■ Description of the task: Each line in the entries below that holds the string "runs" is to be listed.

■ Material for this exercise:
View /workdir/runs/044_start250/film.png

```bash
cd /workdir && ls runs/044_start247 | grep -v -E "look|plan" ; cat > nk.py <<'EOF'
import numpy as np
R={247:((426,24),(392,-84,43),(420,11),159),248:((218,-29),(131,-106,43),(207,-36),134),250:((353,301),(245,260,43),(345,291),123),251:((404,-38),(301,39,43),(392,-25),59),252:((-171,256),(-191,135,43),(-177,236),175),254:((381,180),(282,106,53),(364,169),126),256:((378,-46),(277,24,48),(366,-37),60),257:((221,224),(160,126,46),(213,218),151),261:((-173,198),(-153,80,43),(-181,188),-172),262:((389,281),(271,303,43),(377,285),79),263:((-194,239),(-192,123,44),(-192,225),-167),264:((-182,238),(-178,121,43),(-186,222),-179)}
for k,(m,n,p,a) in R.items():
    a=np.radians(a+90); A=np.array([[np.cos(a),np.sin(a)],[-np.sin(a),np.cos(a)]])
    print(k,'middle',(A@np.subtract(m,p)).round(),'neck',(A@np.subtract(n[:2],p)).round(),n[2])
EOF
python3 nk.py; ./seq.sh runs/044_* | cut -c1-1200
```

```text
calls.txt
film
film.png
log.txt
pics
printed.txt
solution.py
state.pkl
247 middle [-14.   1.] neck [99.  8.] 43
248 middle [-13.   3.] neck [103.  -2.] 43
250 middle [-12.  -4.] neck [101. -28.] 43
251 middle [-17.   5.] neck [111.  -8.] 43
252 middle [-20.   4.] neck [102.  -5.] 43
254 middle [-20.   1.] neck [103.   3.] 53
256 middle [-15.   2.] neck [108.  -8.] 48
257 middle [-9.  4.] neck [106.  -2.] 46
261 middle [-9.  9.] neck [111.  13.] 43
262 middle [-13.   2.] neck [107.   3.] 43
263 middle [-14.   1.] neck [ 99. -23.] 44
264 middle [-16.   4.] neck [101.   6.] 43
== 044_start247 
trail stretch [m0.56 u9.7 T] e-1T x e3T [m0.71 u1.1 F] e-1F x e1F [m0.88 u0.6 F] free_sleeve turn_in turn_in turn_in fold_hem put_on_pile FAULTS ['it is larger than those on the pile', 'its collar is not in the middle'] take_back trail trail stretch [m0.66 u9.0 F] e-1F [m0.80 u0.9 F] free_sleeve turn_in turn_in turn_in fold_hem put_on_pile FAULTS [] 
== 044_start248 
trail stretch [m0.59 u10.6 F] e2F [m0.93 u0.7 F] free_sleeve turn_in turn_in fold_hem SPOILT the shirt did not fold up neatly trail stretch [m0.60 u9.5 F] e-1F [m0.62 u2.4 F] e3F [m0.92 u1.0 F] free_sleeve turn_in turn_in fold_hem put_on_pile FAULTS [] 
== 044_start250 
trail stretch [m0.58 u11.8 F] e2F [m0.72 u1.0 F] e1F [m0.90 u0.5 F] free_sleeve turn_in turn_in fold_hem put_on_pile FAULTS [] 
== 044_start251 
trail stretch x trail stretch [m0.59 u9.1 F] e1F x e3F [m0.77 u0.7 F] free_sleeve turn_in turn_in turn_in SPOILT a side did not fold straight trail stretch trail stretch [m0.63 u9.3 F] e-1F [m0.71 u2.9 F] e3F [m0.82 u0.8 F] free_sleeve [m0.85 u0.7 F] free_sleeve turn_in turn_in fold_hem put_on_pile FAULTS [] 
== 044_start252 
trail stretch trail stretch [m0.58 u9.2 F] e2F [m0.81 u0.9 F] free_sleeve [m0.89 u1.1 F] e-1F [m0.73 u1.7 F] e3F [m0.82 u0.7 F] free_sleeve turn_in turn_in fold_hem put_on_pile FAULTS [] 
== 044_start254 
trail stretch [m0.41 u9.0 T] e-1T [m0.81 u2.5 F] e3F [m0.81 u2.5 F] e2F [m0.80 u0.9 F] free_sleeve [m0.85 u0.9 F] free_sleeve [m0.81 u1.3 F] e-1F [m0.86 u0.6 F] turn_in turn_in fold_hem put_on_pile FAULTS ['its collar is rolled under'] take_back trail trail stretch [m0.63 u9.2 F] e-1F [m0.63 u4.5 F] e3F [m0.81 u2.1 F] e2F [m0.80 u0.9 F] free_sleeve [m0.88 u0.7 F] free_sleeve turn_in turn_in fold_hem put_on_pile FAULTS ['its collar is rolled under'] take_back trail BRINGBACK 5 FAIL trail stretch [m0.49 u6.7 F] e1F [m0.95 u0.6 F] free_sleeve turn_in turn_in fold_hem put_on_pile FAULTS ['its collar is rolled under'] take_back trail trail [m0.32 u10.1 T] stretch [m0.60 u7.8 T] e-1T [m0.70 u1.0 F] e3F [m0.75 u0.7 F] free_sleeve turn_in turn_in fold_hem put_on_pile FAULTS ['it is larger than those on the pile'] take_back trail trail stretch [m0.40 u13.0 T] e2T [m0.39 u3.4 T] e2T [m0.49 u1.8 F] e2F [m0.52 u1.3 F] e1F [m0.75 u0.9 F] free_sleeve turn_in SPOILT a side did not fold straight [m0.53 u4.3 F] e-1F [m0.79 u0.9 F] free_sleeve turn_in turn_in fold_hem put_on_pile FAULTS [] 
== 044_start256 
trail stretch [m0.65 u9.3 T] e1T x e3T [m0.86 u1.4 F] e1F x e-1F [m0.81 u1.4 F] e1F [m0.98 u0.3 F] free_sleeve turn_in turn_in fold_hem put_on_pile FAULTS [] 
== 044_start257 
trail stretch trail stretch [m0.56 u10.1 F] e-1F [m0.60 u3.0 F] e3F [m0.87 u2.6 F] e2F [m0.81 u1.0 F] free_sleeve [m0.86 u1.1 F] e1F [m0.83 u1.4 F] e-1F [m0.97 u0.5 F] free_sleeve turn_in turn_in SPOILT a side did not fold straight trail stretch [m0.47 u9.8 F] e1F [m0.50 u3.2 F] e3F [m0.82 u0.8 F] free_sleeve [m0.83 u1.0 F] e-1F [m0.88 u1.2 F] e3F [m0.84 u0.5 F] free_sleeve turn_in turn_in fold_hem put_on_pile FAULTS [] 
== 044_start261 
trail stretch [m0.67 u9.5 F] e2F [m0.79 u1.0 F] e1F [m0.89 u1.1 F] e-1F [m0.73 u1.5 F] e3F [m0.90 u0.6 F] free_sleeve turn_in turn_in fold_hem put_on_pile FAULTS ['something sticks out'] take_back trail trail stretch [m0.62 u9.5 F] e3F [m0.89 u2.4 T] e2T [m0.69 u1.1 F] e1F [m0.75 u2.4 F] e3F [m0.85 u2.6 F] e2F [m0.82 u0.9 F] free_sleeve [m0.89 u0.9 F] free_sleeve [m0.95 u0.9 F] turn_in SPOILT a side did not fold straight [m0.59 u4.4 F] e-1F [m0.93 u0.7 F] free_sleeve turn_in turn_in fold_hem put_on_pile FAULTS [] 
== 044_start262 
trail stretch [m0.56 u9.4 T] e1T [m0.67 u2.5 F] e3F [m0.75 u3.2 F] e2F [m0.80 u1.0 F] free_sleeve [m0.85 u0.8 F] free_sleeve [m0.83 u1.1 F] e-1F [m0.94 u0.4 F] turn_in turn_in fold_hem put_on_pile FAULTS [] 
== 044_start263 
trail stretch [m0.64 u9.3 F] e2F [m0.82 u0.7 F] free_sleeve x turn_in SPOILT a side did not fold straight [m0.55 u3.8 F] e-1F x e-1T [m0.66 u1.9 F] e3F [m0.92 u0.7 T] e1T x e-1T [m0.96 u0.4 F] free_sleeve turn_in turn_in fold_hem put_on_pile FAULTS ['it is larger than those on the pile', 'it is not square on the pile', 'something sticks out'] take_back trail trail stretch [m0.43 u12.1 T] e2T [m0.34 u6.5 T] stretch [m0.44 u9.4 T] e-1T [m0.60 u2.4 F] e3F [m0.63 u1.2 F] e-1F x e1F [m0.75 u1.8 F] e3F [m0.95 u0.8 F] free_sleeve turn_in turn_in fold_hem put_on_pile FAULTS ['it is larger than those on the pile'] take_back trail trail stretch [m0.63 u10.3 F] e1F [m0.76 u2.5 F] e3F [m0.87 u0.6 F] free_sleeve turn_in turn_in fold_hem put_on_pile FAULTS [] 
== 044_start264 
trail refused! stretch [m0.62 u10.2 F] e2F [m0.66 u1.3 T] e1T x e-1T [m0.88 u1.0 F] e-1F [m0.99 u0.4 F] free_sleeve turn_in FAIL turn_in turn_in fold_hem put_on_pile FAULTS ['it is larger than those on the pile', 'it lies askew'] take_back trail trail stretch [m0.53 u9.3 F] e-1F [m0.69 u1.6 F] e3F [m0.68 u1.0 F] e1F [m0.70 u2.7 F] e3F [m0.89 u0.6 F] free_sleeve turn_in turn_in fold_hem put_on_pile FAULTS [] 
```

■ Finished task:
View /workdir/runs/044_start250/film.png
cd /workdir && ls runs/044_start247 | grep -v -E "look|plan" ; cat > nk.py <<'EOF'
python3 nk.py; ./seq.sh runs/044_* | cut -c1-1200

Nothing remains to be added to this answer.